A decisão do TCU que confirmou a adulteração foi dada em 2014 pelos ministros Walton Rodrigues, Aroldo Cedraz, Benjamin Zymler, Raimundo Carreiro, José Múcio Monteiro, Bruno Dantas, Marcos Bemquerer Costa e André Luís de Carvalho.
O esquema foi descoberto pela Procuradoria da República do Distrito Federal, que enviou representação sobre o caso à Corte de Contas.
De acordo com o MPF, a adulteração ocorreu no bojo de um processo que tramitava no Ministério das Cidades, órgão que estava com a responsabilidade de avaliar se acatava ou não a mudança do BRT pelo VLT para atender às necessidades de mobilidade da Baixada Cuiabana para a Copa do Mundo de 2014.
Vale lembrar que o próprio ex-governador Silval Barbosa, em sua delação premiada, confirmou que o projeto inicial era implantar o BRT, mas houve a troca de modal para viabilizar recebimento de propina na ordem de R$ 18 milhões.
O MPF narrou ao TCU que duas servidoras do Departamento de Mobilidade Urbana do Ministério do Ministério das Cidades (Demob), Luiza Vianna e Crsitina Soja, retiraram do processo administrativo uma nota técnica produzida pelo analista de infraestrutura do ministério.
Nessa nota técnica, o analista se manifestou de forma contrária à alteração do BRT pelo VLT, tendo em vista critérios como a impossibilidade de entregar a obra dentro do prazo e outras irregularidades contidas nas estimativas de custos feitas pelo Governo de Mato Grosso.
As duas servidoras, que eram chefes do analista, exigiram que ele modificasse a nota técnica para ficar “em sintonia com a decisão do governo”. Como o analista se recusou, elas produziram novo documento favorável ao VLT “e o inseriram no processo em substituição à peça elaborada pelo analista”.
“Essa nova nota técnica apresenta a mesma numeração da anterior e apresenta data retroativa de 8/9/2011, embora, segundo o Ministério Público, tenha sido produzida posteriormente, em data incerta entre os dias 14 e 26/10/2011”, diz trecho da representação.
A troca de laudos foi confirmada pelas próprias servidoras durante reunião na Demob, cujo áudio foi levado à mídia. Elas foram advertidas em processo administrativo disciplinar e respondem a uma ação de improbidade pelos fatos.
Para o ministro relator do caso no TCU, Walton Rodrigues, é “inegável” a gravidade dos ilícitos cometidos pelas servidoras.

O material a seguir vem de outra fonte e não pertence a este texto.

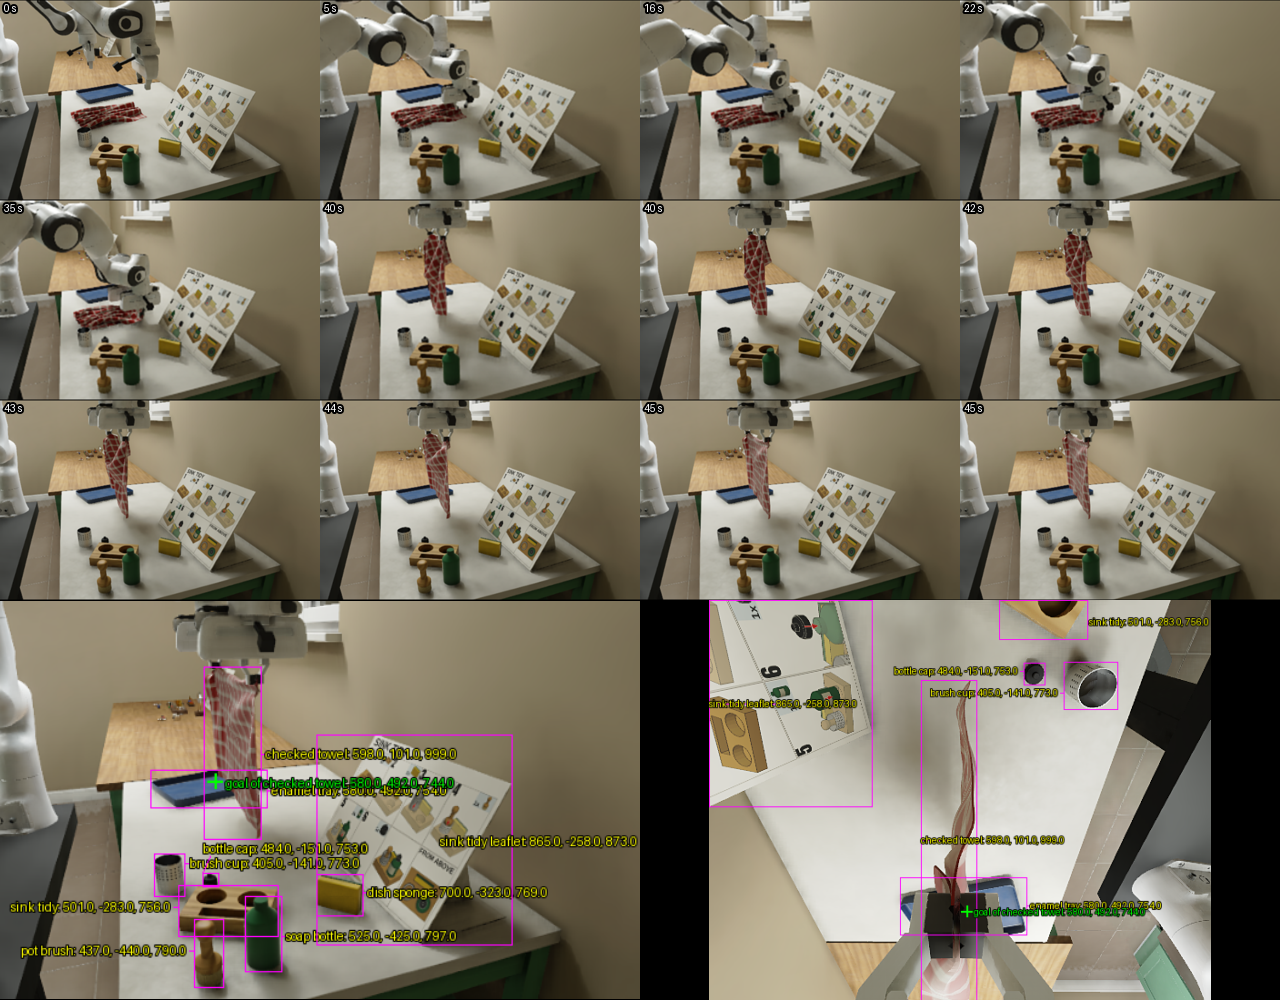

“A nova peça técnica foi preparada pela servidora Cristina Maria e contou com o “de acordo” da servidora Luiza Gomide, no propósito de transparecer o fato desse documento haver sido elaborado pelo Departamento de Mobilidade Urbana antes da decisão que aprovou a nova matriz de responsabilidades para a Copa do Mundo FIFA 2014″.
Rodrigues registrou que Cristina e Luiza violaram a integridade do processo administrativo e dos motivos que fundamentaram a troca do modal.
“Tal norma era ou, pelo menos, deveria ser de conhecimento dos agentes públicos, sobretudo por ocuparem cargos de direção e de gerência. Ao terem potencial consciência da ilicitude, era-lhes exigível conduta diversa […] Assim, a subtração de documento avilta o princípio do controle ao ocultar informações essenciais ao exame da regularidade dos atos administrativos, sobretudo em relação aos aspectos da economicidade, eficiência, eficácia e efetividade”, afirmou.
O ministro votou por condená-las à multa de R$ 2,4 mil e foi acompanhado pelos demais membros.